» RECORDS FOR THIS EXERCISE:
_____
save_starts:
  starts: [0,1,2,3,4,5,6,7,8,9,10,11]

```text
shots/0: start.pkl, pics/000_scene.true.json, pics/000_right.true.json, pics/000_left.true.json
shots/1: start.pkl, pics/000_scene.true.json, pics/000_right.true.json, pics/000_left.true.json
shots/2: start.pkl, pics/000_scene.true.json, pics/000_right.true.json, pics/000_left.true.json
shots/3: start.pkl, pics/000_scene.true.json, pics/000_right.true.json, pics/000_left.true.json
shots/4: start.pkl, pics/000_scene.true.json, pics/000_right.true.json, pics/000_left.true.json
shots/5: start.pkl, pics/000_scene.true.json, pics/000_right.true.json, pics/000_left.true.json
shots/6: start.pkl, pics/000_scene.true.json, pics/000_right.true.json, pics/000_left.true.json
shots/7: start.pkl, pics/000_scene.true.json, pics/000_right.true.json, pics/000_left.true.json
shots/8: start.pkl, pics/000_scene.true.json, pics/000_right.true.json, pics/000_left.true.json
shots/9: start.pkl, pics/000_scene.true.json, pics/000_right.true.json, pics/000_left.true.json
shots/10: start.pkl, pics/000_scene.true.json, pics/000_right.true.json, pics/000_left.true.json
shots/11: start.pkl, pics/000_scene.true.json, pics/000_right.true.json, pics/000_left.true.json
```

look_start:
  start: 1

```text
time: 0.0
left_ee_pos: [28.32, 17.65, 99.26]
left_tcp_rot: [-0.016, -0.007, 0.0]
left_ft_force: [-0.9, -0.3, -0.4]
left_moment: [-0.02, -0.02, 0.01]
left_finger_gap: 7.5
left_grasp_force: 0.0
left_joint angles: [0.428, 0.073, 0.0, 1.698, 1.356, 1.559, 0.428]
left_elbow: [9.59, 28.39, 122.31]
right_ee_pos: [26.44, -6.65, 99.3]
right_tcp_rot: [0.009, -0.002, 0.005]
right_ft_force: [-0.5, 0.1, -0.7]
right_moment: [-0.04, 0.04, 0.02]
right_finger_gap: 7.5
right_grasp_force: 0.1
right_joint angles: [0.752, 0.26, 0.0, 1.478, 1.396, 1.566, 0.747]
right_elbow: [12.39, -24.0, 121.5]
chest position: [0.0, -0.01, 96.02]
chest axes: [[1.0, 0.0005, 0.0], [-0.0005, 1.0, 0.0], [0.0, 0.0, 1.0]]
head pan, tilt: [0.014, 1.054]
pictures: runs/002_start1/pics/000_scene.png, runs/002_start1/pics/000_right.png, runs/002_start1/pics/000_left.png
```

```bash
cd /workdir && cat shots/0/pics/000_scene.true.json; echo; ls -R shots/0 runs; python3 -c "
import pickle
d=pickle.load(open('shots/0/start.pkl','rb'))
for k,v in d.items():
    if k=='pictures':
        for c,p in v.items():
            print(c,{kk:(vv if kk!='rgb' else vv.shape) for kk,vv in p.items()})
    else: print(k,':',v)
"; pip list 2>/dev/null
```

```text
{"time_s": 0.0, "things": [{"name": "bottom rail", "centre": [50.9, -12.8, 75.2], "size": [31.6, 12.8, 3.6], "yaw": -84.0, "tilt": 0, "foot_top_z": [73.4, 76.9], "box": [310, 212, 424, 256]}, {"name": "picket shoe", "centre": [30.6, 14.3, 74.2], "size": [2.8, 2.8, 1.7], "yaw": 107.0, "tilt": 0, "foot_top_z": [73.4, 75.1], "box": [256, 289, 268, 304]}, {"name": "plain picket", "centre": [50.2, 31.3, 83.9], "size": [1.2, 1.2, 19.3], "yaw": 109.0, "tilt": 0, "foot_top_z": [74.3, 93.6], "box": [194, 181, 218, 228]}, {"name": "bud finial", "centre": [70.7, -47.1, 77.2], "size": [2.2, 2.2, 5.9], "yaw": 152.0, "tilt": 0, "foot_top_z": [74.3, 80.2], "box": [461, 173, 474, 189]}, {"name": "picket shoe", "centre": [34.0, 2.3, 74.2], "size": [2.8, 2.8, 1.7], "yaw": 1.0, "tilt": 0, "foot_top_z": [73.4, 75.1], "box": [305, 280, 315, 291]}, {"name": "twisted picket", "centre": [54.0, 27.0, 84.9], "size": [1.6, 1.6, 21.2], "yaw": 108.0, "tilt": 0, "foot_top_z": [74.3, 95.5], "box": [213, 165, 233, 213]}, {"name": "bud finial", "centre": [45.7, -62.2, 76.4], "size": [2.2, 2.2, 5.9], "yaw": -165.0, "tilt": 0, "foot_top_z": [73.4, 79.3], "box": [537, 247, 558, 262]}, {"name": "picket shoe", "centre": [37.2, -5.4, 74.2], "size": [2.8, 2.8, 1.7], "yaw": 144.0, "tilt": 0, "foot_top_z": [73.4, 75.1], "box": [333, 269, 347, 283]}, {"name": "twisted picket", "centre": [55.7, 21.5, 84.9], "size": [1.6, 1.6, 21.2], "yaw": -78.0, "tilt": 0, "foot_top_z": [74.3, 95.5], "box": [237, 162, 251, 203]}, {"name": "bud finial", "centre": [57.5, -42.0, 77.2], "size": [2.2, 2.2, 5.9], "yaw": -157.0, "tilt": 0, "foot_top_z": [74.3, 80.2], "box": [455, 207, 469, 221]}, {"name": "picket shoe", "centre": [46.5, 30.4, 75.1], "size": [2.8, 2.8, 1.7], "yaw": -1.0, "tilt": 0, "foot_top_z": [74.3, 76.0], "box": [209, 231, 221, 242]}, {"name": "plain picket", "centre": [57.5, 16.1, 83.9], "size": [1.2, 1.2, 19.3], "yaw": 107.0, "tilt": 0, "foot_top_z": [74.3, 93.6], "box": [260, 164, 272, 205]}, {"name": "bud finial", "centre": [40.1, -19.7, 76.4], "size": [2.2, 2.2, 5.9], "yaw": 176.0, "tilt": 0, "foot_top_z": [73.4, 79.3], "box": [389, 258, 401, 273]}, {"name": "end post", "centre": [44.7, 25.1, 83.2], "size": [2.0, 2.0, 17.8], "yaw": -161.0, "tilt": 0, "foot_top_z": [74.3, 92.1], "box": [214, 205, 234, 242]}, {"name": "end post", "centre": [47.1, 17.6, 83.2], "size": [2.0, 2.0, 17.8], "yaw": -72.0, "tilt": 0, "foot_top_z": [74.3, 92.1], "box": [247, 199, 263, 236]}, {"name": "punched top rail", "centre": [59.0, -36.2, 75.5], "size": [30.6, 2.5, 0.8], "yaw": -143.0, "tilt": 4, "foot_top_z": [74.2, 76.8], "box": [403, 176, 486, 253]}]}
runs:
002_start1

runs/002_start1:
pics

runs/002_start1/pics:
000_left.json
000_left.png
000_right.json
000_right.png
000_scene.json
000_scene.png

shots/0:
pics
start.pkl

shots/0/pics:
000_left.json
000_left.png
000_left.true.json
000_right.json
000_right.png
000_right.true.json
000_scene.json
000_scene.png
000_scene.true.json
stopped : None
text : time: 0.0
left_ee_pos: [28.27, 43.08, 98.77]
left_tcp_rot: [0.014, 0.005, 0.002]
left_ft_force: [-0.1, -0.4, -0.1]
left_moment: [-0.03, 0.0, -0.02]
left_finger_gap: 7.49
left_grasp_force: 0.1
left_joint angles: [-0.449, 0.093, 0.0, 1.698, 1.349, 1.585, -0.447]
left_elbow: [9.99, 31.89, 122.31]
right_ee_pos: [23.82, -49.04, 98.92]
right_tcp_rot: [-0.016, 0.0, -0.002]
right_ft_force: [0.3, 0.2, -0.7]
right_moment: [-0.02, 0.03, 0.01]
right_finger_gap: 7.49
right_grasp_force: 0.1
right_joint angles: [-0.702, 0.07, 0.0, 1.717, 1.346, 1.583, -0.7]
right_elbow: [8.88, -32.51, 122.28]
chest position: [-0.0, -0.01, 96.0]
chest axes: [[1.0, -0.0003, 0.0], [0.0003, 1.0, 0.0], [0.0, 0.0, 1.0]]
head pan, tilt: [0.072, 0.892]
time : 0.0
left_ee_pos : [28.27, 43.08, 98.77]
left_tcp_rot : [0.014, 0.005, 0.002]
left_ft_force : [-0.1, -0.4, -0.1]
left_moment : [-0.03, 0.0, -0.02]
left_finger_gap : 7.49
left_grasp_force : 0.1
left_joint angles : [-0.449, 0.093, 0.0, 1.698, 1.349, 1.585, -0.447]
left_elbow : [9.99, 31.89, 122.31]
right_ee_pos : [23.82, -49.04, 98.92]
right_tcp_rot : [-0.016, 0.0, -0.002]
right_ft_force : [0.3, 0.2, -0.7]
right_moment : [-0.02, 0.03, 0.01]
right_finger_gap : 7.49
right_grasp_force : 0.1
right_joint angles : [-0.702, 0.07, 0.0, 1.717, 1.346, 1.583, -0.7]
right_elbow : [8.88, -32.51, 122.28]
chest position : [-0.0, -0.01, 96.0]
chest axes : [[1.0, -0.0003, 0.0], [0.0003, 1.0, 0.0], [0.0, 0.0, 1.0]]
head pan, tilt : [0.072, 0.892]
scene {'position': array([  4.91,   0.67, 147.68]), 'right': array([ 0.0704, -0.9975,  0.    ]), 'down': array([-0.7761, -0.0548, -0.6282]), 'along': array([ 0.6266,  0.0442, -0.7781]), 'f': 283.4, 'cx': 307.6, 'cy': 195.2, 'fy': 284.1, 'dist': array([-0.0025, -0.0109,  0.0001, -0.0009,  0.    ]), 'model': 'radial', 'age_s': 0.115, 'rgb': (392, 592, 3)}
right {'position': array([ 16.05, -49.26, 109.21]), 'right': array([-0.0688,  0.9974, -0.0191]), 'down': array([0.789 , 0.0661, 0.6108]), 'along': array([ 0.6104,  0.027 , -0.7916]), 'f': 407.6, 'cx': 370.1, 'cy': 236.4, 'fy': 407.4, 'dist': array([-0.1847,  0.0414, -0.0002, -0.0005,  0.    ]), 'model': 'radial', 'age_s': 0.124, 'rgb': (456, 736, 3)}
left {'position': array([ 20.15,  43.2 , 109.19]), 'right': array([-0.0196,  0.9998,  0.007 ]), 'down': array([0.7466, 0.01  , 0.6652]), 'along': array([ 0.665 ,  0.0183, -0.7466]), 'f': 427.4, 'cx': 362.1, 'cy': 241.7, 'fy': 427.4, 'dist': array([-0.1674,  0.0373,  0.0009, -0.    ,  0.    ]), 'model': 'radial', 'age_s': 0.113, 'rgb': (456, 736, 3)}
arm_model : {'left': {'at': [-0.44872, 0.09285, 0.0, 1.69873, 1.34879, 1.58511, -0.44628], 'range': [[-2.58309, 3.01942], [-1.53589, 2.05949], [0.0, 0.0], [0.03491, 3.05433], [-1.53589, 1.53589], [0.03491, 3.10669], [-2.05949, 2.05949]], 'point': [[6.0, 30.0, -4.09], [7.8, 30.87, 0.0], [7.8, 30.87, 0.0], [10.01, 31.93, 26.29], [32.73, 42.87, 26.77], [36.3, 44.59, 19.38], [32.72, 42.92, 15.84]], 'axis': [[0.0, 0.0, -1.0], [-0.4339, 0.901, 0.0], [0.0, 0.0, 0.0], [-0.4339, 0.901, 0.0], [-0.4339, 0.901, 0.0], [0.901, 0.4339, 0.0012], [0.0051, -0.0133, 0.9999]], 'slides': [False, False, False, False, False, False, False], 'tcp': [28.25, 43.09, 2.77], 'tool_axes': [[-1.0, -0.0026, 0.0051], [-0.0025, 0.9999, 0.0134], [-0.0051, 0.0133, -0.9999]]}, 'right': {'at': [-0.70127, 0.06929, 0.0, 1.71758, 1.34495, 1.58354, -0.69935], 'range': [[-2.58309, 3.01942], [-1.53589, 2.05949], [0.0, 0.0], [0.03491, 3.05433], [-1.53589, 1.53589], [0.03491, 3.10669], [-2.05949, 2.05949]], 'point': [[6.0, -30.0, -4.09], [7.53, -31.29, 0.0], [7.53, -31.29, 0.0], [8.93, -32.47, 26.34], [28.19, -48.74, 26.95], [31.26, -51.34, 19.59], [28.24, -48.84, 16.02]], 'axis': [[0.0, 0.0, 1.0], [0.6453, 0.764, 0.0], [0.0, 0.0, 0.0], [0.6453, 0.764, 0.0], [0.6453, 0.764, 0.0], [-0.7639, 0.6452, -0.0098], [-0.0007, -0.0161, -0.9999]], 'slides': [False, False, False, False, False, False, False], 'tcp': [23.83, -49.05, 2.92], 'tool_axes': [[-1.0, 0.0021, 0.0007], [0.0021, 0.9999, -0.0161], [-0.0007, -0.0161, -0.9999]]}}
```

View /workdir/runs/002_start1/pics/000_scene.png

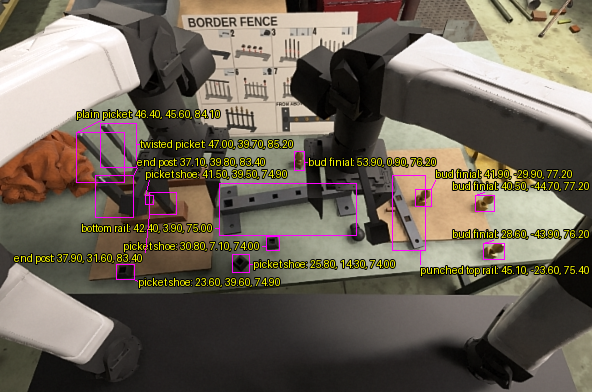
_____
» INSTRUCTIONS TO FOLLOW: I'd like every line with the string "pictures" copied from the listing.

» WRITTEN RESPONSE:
pictures: runs/002_start1/pics/000_scene.png, runs/002_start1/pics/000_right.png, runs/002_start1/pics/000_left.png
    if k=='pictures':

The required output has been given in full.